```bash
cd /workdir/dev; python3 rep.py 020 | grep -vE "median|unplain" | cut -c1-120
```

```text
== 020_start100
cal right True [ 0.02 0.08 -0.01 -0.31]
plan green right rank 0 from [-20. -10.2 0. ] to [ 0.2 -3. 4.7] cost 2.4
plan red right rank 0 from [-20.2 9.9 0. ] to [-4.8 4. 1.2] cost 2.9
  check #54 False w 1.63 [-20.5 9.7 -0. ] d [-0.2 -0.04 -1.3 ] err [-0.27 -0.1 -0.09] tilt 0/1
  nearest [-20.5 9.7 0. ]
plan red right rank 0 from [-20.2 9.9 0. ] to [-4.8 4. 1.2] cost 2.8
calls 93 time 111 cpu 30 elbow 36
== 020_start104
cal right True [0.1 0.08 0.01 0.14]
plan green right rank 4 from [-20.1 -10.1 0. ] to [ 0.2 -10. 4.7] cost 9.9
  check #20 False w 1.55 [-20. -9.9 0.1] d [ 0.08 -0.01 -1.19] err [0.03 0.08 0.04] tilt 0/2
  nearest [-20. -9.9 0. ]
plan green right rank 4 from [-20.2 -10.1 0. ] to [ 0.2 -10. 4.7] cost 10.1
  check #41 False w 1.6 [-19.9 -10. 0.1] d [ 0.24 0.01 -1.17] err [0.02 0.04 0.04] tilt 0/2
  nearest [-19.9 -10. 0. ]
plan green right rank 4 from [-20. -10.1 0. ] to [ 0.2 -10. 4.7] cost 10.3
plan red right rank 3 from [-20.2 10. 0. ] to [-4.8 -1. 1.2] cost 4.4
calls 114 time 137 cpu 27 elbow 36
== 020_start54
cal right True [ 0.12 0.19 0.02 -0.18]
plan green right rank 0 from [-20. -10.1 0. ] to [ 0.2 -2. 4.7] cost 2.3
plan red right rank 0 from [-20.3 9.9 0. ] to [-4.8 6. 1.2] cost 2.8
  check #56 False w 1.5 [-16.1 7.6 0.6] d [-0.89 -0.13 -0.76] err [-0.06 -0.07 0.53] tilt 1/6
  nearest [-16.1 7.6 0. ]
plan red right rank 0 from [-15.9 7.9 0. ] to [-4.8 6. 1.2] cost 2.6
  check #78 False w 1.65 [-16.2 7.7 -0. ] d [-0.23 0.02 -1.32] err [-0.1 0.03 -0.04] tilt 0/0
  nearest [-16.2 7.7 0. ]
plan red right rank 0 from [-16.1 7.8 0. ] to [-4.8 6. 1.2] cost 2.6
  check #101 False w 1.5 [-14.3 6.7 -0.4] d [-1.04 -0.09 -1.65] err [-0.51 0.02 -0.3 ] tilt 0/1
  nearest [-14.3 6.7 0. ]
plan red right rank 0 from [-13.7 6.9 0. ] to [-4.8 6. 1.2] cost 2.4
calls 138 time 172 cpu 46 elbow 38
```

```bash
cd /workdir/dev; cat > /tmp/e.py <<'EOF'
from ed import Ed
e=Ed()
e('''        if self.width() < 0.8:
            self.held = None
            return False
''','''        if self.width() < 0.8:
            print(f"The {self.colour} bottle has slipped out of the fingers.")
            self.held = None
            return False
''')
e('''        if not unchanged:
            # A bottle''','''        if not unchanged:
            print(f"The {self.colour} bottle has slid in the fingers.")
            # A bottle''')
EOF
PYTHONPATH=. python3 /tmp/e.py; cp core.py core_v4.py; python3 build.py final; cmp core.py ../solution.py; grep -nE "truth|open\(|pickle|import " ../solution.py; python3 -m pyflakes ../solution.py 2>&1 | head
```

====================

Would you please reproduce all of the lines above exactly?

```bash
cd /workdir/dev; python3 rep.py 020 | grep -vE "median|unplain" | cut -c1-120
```

```text
== 020_start100
cal right True [ 0.02 0.08 -0.01 -0.31]
plan green right rank 0 from [-20. -10.2 0. ] to [ 0.2 -3. 4.7] cost 2.4
plan red right rank 0 from [-20.2 9.9 0. ] to [-4.8 4. 1.2] cost 2.9
  check #54 False w 1.63 [-20.5 9.7 -0. ] d [-0.2 -0.04 -1.3 ] err [-0.27 -0.1 -0.09] tilt 0/1
  nearest [-20.5 9.7 0. ]
plan red right rank 0 from [-20.2 9.9 0. ] to [-4.8 4. 1.2] cost 2.8
calls 93 time 111 cpu 30 elbow 36
== 020_start104
cal right True [0.1 0.08 0.01 0.14]
plan green right rank 4 from [-20.1 -10.1 0. ] to [ 0.2 -10. 4.7] cost 9.9
  check #20 False w 1.55 [-20. -9.9 0.1] d [ 0.08 -0.01 -1.19] err [0.03 0.08 0.04] tilt 0/2
  nearest [-20. -9.9 0. ]
plan green right rank 4 from [-20.2 -10.1 0. ] to [ 0.2 -10. 4.7] cost 10.1
  check #41 False w 1.6 [-19.9 -10. 0.1] d [ 0.24 0.01 -1.17] err [0.02 0.04 0.04] tilt 0/2
  nearest [-19.9 -10. 0. ]
plan green right rank 4 from [-20. -10.1 0. ] to [ 0.2 -10. 4.7] cost 10.3
plan red right rank 3 from [-20.2 10. 0. ] to [-4.8 -1. 1.2] cost 4.4
calls 114 time 137 cpu 27 elbow 36
== 020_start54
cal right True [ 0.12 0.19 0.02 -0.18]
plan green right rank 0 from [-20. -10.1 0. ] to [ 0.2 -2. 4.7] cost 2.3
plan red right rank 0 from [-20.3 9.9 0. ] to [-4.8 6. 1.2] cost 2.8
  check #56 False w 1.5 [-16.1 7.6 0.6] d [-0.89 -0.13 -0.76] err [-0.06 -0.07 0.53] tilt 1/6
  nearest [-16.1 7.6 0. ]
plan red right rank 0 from [-15.9 7.9 0. ] to [-4.8 6. 1.2] cost 2.6
  check #78 False w 1.65 [-16.2 7.7 -0. ] d [-0.23 0.02 -1.32] err [-0.1 0.03 -0.04] tilt 0/0
  nearest [-16.2 7.7 0. ]
plan red right rank 0 from [-16.1 7.8 0. ] to [-4.8 6. 1.2] cost 2.6
  check #101 False w 1.5 [-14.3 6.7 -0.4] d [-1.04 -0.09 -1.65] err [-0.51 0.02 -0.3 ] tilt 0/1
  nearest [-14.3 6.7 0. ]
plan red right rank 0 from [-13.7 6.9 0. ] to [-4.8 6. 1.2] cost 2.4
calls 138 time 172 cpu 46 elbow 38
```

```bash
cd /workdir/dev; cat > /tmp/e.py <<'EOF'
from ed import Ed
e=Ed()
e('''        if self.width() < 0.8:
            self.held = None
            return False
''','''        if self.width() < 0.8:
            print(f"The {self.colour} bottle has slipped out of the fingers.")
            self.held = None
            return False
''')
e('''        if not unchanged:
            # A bottle''','''        if not unchanged:
            print(f"The {self.colour} bottle has slid in the fingers.")
            # A bottle''')
EOF
PYTHONPATH=. python3 /tmp/e.py; cp core.py core_v4.py; python3 build.py final; cmp core.py ../solution.py; grep -nE "truth|open\(|pickle|import " ../solution.py; python3 -m pyflakes ../solution.py 2>&1 | head
```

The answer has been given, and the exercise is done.